Cross Products With Einsums

I'm trying to compute the cross-products of many 3x1 vector pairs as fast as possible. This n = 10000 a = np.random.rand(n, 3) b = np.random.rand(n, 3) numpy.cross(a, b) gives the

Solution 1:

The count of multiply operation of einsum() is more then cross(), and in the newest NumPy version, cross() doesn't create many temporary arrays.
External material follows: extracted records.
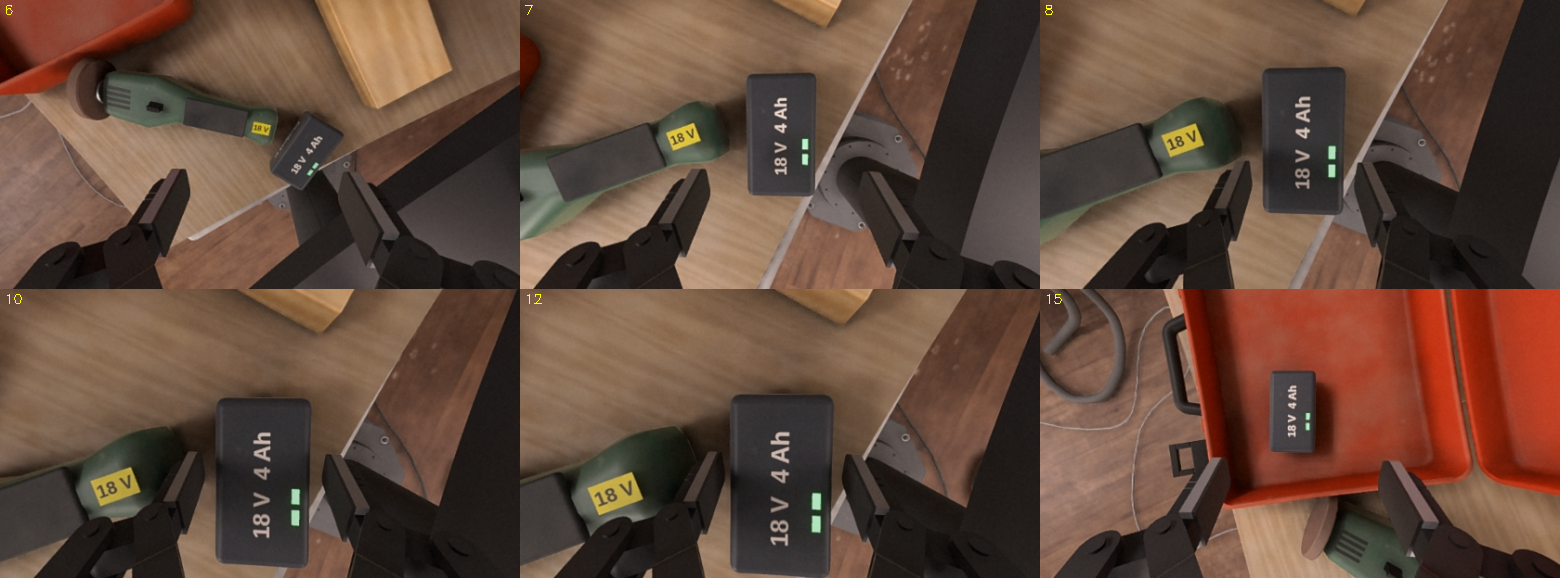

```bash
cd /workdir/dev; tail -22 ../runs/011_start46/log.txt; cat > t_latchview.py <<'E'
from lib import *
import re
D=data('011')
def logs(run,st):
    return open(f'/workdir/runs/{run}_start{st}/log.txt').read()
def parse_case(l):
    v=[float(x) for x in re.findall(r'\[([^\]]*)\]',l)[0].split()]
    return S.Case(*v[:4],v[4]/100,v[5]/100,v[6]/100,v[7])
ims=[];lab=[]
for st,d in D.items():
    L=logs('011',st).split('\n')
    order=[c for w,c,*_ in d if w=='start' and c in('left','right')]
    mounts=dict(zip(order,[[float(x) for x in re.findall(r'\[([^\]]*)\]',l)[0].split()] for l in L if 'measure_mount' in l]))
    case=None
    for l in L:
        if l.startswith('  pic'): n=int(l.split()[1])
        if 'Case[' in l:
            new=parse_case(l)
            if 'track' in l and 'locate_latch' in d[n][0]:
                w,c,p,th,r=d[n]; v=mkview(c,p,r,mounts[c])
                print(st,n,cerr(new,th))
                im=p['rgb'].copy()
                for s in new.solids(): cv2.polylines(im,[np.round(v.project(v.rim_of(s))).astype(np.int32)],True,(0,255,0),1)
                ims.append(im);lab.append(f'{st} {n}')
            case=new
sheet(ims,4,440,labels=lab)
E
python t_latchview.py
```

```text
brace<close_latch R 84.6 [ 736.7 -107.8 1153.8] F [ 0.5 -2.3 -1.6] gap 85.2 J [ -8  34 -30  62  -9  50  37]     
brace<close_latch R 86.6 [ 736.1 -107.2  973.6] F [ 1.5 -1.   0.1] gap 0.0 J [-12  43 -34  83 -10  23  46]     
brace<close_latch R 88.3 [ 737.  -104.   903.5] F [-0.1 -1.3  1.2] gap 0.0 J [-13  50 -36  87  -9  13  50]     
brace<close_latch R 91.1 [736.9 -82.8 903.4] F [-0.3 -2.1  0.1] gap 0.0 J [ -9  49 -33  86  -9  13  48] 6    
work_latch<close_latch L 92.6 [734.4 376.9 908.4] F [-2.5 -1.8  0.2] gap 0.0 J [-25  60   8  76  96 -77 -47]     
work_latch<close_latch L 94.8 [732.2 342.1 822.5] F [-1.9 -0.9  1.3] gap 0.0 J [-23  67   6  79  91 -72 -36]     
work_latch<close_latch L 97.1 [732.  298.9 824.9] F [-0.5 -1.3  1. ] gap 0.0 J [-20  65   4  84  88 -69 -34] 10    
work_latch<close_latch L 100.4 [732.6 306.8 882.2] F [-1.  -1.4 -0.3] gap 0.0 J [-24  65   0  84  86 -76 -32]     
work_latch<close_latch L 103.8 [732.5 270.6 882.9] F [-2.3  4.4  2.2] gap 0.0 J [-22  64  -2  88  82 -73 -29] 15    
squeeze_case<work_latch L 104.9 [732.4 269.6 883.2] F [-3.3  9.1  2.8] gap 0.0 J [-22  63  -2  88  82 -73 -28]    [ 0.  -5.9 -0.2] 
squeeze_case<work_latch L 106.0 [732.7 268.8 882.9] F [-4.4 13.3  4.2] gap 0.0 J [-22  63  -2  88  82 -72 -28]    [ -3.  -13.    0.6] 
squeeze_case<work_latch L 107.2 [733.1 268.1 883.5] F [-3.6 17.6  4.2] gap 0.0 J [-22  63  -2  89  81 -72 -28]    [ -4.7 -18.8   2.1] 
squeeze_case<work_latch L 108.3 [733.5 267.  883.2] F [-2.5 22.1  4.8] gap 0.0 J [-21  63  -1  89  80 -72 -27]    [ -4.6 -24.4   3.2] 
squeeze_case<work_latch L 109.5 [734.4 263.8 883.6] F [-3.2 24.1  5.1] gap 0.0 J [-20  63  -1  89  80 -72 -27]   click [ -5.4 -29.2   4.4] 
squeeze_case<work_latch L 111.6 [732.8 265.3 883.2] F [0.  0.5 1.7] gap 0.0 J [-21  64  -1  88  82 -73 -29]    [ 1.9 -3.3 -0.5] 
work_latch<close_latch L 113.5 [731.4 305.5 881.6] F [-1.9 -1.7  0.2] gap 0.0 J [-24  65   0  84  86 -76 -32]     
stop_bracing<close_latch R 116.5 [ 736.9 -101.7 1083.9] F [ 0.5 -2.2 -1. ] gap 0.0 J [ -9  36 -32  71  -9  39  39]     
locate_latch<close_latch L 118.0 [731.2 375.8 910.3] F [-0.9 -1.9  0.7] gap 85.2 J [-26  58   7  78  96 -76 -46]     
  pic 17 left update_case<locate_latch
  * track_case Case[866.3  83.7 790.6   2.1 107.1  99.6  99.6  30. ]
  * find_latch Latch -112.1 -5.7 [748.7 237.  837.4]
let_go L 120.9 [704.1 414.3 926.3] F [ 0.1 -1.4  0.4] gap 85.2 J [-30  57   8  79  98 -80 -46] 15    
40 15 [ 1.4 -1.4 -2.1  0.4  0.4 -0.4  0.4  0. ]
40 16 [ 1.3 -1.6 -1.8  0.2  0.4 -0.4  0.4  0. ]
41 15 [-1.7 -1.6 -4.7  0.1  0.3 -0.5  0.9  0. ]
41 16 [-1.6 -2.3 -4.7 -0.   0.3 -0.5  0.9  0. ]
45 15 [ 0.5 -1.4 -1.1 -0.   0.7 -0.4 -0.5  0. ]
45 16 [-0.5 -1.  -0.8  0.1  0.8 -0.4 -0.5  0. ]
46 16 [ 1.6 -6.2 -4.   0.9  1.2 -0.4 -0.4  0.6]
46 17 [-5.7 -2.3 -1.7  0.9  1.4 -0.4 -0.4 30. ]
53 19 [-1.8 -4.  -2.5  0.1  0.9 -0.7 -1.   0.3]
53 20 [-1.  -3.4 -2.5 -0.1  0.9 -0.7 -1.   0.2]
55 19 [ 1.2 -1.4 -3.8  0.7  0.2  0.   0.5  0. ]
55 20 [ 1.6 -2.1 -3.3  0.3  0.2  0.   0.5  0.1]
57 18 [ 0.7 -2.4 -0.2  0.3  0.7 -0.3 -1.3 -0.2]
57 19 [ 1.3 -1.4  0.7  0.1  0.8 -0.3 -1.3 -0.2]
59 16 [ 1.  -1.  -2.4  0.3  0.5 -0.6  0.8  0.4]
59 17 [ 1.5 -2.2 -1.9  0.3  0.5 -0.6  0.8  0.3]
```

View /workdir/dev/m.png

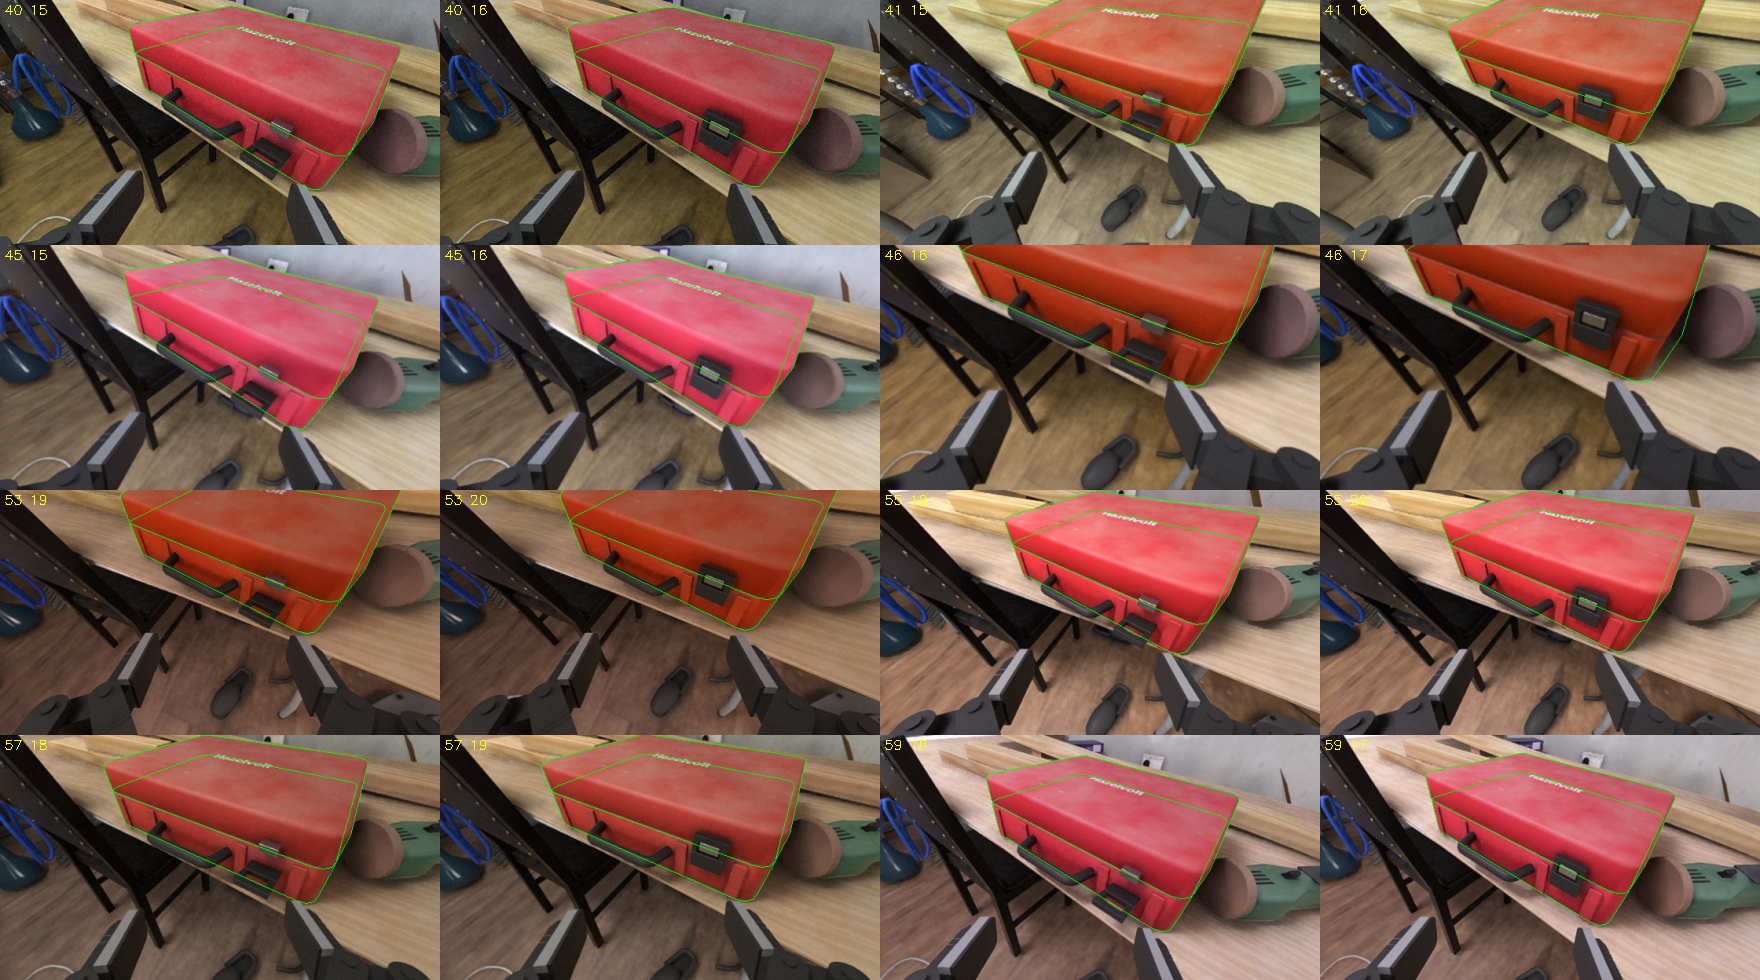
So einsum() can't be faster than cross().

Here is the old code of cross:

x = a[1]*b[2] - a[2]*b[1]
y = a[2]*b[0] - a[0]*b[2]
z = a[0]*b[1] - a[1]*b[0]

Here is the new code of cross:

multiply(a1, b2, out=cp0)
tmp = array(a2 * b1)
cp0 -= tmp
multiply(a2, b0, out=cp1)
multiply(a0, b2, out=tmp)
cp1 -= tmp
multiply(a0, b1, out=cp2)
multiply(a1, b0, out=tmp)
cp2 -= tmp

To speedup it, you need cython or numba.

Solution 2:

You can bring in matrix-multiplication using np.tensordot to lose one of the dimensions at the first level and then use np.einsum to lose the other dimension, like so -

np.einsum('aik,ak->ai',np.tensordot(a,eijk,axes=([1],[1])),b)

Alternatively, we can perform broadcasted elementwise multiplications between a and b using np.einsum and then lose the two dimensions in one go with np.tensordot, like so -

np.tensordot(np.einsum('aj,ak->ajk', a, b),eijk,axes=([1,2],[1,2]))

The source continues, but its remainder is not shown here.